Combustor efficiency for burning ammonia and hydrogen in marine gas turbine systems

The study focuses on investigating the potential for co-combustion of ammonia and hydrogen in a gas turbine combustion chamber with steam injection, which can be used in decarbonized hybrid power systems of floating production, storage, and offloading (FPSO) units for oil products. The object of the study is the working processes in a gas turbine combustor of 32 MW capacity, operating on an ammonia-hydrogen fuel mixture. To evaluate the parameters of the fuel-burning device, a method was applied that represents the gas turbine combustor as a network of chemical reactors. A mathematical model of the combustor was developed, where individual reactors represent processes in the primary zone (taking into account steam injection), the mixing of steam with combustion products, and the mixing of secondary air with the main flow.
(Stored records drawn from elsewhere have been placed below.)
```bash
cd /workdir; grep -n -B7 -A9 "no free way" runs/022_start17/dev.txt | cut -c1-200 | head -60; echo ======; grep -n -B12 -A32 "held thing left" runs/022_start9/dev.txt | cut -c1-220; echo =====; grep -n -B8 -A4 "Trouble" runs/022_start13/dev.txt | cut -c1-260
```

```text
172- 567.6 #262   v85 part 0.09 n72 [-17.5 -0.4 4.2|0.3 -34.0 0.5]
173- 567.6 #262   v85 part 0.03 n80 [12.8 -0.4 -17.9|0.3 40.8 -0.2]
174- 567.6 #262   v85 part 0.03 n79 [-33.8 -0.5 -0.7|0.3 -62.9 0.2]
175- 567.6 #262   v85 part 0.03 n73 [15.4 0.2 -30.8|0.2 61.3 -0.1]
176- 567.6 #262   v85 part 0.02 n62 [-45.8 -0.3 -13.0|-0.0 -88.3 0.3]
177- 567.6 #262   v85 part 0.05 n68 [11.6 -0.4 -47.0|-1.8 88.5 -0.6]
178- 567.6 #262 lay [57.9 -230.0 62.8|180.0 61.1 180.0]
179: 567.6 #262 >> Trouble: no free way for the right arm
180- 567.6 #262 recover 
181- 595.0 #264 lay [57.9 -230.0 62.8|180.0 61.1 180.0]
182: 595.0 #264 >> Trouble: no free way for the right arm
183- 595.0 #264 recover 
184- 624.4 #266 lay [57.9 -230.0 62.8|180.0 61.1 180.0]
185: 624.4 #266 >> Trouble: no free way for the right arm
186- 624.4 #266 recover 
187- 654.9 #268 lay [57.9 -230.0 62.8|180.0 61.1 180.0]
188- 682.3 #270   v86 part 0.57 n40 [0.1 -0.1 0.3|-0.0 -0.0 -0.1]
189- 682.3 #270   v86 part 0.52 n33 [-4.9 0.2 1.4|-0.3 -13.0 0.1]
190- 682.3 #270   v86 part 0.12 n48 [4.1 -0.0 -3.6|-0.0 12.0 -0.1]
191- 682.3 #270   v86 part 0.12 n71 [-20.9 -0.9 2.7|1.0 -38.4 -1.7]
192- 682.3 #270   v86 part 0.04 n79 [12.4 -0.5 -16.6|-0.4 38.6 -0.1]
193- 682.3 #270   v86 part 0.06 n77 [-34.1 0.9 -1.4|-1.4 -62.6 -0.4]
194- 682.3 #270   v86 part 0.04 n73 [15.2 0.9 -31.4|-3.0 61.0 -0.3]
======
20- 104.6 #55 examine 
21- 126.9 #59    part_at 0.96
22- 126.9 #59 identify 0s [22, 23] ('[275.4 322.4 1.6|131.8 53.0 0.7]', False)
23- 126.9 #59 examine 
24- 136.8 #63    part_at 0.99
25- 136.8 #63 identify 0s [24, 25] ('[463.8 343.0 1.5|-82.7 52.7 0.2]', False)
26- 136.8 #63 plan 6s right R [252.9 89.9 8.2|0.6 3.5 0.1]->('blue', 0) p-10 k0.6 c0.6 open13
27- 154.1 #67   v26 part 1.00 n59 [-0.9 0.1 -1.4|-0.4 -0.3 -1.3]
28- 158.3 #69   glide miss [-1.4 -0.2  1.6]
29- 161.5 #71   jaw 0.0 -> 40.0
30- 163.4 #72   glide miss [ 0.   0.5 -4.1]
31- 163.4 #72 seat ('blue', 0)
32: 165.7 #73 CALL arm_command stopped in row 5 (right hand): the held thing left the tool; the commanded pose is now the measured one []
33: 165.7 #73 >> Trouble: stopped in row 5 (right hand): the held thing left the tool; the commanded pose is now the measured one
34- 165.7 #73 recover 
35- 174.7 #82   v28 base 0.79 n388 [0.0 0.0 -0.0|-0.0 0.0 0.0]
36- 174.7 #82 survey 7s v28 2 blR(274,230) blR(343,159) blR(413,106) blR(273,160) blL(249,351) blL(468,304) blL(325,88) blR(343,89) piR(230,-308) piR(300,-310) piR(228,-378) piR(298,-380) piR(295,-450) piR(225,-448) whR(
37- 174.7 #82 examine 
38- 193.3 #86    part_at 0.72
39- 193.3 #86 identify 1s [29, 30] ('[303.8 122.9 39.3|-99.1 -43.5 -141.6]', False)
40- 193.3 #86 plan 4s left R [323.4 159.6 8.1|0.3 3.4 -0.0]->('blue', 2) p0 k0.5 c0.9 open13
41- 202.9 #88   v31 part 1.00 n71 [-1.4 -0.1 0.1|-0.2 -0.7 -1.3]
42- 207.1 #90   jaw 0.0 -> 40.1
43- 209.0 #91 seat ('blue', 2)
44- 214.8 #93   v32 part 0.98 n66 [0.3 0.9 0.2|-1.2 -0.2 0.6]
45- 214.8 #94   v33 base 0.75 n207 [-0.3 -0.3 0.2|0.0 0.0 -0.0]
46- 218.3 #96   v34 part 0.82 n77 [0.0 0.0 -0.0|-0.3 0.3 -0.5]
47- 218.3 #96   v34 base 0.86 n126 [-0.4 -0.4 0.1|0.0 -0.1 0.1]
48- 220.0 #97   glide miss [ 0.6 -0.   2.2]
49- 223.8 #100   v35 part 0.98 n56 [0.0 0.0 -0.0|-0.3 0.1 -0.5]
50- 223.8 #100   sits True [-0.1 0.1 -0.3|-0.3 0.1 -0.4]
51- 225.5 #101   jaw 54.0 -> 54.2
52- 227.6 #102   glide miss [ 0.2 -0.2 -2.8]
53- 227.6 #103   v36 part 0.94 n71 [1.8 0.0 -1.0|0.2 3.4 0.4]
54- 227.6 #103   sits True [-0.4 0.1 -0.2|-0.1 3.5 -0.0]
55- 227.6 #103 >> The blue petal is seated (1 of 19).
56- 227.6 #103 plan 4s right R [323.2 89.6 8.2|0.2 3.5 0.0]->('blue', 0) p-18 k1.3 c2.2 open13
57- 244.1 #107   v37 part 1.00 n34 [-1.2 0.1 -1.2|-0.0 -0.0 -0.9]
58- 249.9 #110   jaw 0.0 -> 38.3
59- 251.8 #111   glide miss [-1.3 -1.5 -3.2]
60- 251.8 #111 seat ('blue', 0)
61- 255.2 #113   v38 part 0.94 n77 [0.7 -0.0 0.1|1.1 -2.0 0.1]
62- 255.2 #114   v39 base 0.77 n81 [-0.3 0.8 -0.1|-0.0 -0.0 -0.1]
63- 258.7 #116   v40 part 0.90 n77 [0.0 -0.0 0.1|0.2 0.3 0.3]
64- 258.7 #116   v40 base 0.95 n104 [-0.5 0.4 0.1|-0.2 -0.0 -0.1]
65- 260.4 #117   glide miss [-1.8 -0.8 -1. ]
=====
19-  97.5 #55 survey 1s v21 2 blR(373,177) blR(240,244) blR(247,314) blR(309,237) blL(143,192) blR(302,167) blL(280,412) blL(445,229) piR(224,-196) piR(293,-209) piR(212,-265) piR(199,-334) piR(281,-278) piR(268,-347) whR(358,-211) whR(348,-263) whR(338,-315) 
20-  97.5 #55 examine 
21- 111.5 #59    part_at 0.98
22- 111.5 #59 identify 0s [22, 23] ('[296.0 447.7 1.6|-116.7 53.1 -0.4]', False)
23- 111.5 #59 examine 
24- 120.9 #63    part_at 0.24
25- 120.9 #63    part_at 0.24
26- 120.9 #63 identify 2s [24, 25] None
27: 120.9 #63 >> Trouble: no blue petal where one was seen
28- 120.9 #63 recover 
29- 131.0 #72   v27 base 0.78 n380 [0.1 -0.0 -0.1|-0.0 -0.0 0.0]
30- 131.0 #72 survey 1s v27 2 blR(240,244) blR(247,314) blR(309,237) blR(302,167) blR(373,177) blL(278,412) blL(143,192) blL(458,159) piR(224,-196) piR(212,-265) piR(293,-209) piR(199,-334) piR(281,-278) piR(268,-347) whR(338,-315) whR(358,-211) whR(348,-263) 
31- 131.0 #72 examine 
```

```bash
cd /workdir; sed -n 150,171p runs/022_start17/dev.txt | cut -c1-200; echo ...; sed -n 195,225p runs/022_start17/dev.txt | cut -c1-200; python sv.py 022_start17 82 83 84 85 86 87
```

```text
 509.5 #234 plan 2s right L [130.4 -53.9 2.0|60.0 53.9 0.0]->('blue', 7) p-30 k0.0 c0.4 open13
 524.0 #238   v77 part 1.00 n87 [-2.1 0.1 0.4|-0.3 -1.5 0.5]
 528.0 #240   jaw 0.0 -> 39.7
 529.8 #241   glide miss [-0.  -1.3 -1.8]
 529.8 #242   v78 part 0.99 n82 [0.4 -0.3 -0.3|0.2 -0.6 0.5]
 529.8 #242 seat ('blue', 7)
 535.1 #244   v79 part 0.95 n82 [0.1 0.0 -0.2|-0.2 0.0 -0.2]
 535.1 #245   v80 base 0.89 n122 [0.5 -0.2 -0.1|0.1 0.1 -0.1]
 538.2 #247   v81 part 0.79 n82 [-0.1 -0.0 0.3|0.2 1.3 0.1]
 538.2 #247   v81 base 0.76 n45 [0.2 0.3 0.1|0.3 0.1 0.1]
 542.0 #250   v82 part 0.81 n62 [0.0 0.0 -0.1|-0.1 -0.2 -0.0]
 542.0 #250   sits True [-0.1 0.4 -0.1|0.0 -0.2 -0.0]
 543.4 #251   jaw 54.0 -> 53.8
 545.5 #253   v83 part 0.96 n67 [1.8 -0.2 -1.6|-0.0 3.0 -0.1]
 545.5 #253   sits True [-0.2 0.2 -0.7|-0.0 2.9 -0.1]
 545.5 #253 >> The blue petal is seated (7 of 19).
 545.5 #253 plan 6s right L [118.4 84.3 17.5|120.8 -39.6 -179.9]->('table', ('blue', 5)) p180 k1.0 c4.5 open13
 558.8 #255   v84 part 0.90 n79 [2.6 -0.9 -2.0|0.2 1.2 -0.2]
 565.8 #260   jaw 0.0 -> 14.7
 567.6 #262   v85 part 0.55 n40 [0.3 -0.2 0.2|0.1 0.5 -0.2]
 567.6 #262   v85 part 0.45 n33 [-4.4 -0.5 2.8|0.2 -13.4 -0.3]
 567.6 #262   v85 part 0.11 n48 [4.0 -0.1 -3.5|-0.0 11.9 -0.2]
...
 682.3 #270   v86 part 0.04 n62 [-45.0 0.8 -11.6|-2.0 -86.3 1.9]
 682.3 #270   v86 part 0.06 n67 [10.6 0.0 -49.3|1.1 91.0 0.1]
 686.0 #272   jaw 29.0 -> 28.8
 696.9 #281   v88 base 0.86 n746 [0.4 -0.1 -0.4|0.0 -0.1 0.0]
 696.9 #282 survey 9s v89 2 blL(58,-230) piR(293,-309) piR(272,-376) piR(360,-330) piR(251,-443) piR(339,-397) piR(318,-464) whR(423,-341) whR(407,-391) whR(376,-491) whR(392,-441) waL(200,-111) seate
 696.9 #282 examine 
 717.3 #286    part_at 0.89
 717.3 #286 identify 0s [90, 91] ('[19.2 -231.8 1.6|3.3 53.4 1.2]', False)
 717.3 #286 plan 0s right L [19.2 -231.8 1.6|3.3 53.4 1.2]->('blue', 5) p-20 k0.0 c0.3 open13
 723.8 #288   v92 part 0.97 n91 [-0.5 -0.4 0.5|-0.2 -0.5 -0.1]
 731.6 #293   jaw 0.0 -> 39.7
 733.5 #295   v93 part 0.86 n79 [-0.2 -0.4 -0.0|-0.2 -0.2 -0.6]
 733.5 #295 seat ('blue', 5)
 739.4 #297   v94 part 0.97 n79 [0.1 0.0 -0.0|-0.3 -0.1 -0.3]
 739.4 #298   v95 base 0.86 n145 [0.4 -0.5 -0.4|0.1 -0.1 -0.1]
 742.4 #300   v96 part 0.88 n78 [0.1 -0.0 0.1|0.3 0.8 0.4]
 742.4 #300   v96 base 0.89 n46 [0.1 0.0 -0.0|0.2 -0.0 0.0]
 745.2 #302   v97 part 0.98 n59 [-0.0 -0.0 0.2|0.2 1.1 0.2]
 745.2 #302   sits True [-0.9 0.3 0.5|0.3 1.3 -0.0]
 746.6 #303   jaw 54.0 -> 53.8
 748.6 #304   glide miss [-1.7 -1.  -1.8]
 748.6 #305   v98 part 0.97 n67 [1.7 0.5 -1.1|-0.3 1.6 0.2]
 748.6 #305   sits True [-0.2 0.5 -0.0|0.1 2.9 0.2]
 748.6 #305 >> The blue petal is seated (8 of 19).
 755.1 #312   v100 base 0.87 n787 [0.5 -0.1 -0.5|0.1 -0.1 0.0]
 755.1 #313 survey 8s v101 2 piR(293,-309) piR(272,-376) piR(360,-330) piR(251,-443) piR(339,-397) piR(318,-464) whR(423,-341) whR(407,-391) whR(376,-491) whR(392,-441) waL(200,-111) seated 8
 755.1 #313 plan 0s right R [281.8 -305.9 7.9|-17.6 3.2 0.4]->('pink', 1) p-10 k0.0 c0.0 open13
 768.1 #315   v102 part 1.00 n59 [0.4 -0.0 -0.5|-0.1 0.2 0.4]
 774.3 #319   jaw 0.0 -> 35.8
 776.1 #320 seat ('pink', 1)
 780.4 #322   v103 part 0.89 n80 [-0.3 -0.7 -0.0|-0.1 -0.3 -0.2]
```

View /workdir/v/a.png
A detailed kinetic mechanism comprising 160 reactions among 27 components was used to model the oxidation reactions of the ammonia-hydrogen mixture. The simulation resulted in new insights into flame propagation characteristics, temperature distribution, and the concentrations of major pollutants in the exhaust gases. Calculations were carried out under a pressure of 2.634 MPa. The obtained results may be useful for the engineering design of ship-based hybrid energy systems with zero carbon emissions.